We hope that you will find more ways to buy organic and support your local growers. You can get these and other recipes in Michel's cookbook, taste pure and simple.
Go to his website: http://www.michelnischan.com/cookbook.htm for more details on how to get your copy.
To find out more about wholesome wave just click on the logo.
The Meatloaf Recipe
Dressing Room Meatloaf, Michel Nischan
Ingredients
2 to 3 tablespoons olive oil
Kosher salt and freshly ground black pepper
1 cup peeled, diced parsnip (4 ounces; 2 to 4 parsnips)
3/4 cup peeled, diced carrots (3 ounces; about 2 carrots)
1/2 cup peeled, diced celery root (2 ounces)
1/3 cup diced onion (1-1/2 ounces)
3 pounds ground beef
Season
2 cups soft, fresh bread crumbs (about 4 slices of quality bread)
1 cup whole milk
2 large eggs
1/3 cup ketchup (3 ounces)
1 tablespoon kosher salt
1/4 teaspoon freshly ground black pepper
Method
1. Preheat the oven to 375 degrees F.
2. In a large sauté pan, heat the oil over medium-high heat. When hot, sauté the parsnips, carrots, celery root, and onions with a pinch of salt and pepper for 6 to 8 minutes or until softened. Set aside for 10 to 15 minutes to cool slightly.

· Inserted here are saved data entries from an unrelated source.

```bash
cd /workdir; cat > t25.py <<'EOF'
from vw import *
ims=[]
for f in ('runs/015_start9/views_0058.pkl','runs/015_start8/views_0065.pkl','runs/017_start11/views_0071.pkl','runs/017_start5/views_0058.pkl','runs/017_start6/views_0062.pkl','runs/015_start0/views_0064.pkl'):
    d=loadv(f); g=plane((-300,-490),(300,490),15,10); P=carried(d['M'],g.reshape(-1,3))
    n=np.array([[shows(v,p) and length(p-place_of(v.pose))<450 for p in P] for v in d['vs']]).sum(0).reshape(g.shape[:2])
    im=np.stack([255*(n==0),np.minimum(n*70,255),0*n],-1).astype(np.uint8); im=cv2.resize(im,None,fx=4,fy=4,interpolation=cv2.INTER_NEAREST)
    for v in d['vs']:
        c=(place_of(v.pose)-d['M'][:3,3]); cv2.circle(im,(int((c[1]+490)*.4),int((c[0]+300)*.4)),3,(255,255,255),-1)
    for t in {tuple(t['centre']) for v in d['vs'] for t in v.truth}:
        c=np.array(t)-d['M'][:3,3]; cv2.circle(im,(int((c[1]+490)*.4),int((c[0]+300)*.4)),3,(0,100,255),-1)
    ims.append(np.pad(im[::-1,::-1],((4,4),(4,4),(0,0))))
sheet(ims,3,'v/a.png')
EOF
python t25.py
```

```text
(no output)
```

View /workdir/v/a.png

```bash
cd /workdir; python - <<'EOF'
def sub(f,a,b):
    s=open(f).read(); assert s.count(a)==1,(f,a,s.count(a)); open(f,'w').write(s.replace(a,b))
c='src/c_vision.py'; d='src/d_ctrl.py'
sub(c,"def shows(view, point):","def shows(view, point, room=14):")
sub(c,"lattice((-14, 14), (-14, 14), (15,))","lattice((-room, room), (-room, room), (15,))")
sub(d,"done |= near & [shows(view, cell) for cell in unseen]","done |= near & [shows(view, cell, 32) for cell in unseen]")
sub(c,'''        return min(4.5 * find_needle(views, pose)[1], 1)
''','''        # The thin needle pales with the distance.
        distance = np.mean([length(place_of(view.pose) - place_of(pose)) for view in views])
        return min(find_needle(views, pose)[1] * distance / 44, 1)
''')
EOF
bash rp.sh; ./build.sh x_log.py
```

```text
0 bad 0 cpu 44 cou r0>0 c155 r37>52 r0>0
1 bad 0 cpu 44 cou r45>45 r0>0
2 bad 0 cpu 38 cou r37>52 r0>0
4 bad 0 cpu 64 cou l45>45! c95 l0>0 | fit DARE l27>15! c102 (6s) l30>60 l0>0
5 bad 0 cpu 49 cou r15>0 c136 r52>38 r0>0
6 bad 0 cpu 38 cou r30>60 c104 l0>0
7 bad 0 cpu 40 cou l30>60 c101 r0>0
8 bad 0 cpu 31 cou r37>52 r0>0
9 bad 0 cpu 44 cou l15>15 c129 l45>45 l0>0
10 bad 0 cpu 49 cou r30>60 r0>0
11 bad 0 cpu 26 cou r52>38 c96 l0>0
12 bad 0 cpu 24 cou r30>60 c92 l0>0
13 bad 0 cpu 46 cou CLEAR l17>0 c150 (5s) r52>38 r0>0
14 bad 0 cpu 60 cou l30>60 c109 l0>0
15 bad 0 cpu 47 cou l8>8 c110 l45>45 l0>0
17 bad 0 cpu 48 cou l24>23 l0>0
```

3. In a large mixing bowl, mix together the bread crumbs, milk, eggs, ketchup, salt, and pepper. Add the meat and cooked vegetables and using a wooden spoon or your hands, mix well.
4. Transfer the meat to a baking dish that measures 8- or 9-inches square or round
5. Bake for about 1-1/2 hours or until the meat loaf is heated all the way through. An instant-read thermometer inserted in the center of the loaf will read 145 degrees F.
6. Serve the meatloaf from the pan. Slice into serving pieces about 1 inch thick.